1) Parents did this intentionally in order to save playing time for their DD's. In essence, they have sabotaged your tryouts. That is an issue and needs to be addressed. But I am not sure the best way. More than likely I would reach out to some of those players, especially if they can help your team. It may lead to having too many players on the roster, so you would need to be careful with this.

2) Parents from other team reached out to someone they knew asking "Hey, do you think your team will have any spots open?". At which the parent naively replied "I don't think so, I think everyone is coming back". Innocently creating an issue without realizing it.

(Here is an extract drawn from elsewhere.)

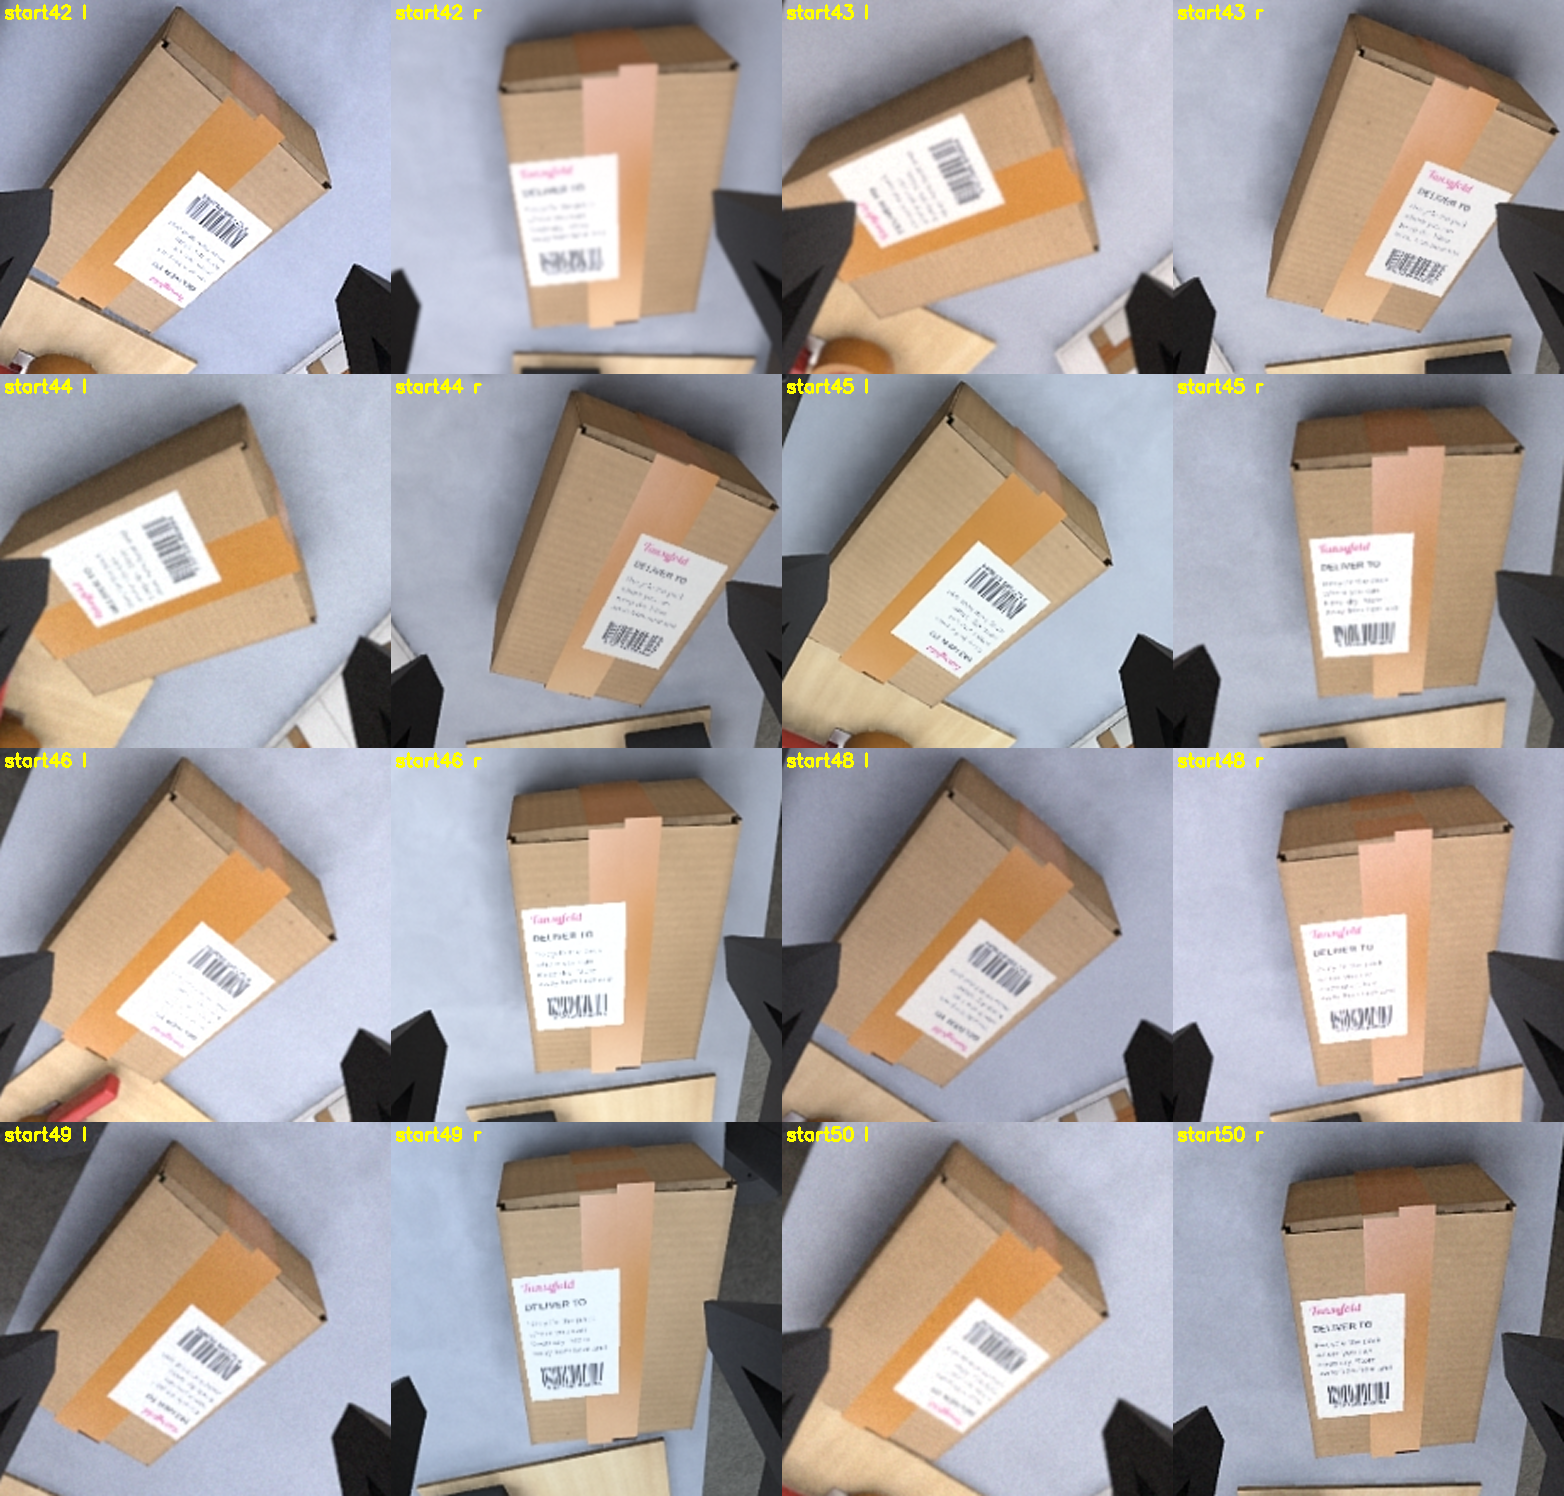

Story: A few years back, we sort of fell into type 2. Our DD had been with the same org for a few years, and enjoyed it. None of us have anything negative to say about that org. However, she wanted to play in bigger tournaments, travel more, and hopefully play in college. So one fall she decided to try out for some more aggressive teams. She knew a couple players on the top team of her choice, but had heard that their roster was full. So we didn't even bother reaching out to that team. Instead, she picked 3 other teams, went to tryouts, and was offered a spot by each. While she was working on making a decision, the first team called asking for her to guest play in a tournament that weekend. She accepted. After the last game on Sunday, the coaching staff requested a private meeting with her, at which time they offered her a spot. Of course, she took it. My point is, we had crossed that team off of her list because "we heard" that they were full. Luckily they weren't. Worked out for the best, but purely by luck...
 

marriard

Not lost - just no idea where I am
Oct 2, 2011
4,312
113
Florida
How would you, as a coach, handle this situation?

Well that is a new one. Nowhere near the worst one, but at least a new one.

Ok... first, lessons to be learned: Coaches - if you want a player, and you know they are looking - proactively reach out to the family and make an offer. Waiting for tryouts is too late. Quality players don't really need to tryouts to get on a team unless they want to - reputation is more than enough. The good teams in our org don't really have tryouts - they go out and get the players they want. I know every good player pretty much in our state who is any good. The coaches of these teams only turn up at each age group tryouts to see if someone unexpected turns up or someone new to the area appears.

Second - coaches absolutely need to talk to the parent or parents responsible to ask what they were thinking - if they are not on the coaching staff they are totally out of line. Now what you actually do may depend on what they say and also age group/number of travel seasons....

If they deny it despite proof.. they are gone. You can't have that.

If they admit it, it is going to be up to the coaches whether there is a second chance or not. That may depend on whether they have been an issue in the past or if this seems out of character.
 
Jun 29, 2013
589
18
FP26 said it best, this could very well be an innocuous message sent from one or two of your parents. When we are looking, I often will get in touch with some of the parents of a team if I don't know the coaching staff to see if there are openings. If I hear that almost all the players are coming back, I'll probably pass on that tryout and be grateful that we spent our time on a more realistic option.
 
Apr 20, 2018
4,581
113
SoCal
It may have been more innocent than one might think. Small talk at a party. "I heard your team fell apart". Yeah we are looking for a new team- how many players you guys got? "We got 12".

Change your heybucket post to say:

TEAM NAME have open tryouts on dates and time. DESPITE WHAT YOU MAY HAVE HEARD OR READ ALL POSITIONS ARE OPEN. We are especially looking for PITCHERS AND CATCHER but all are invited.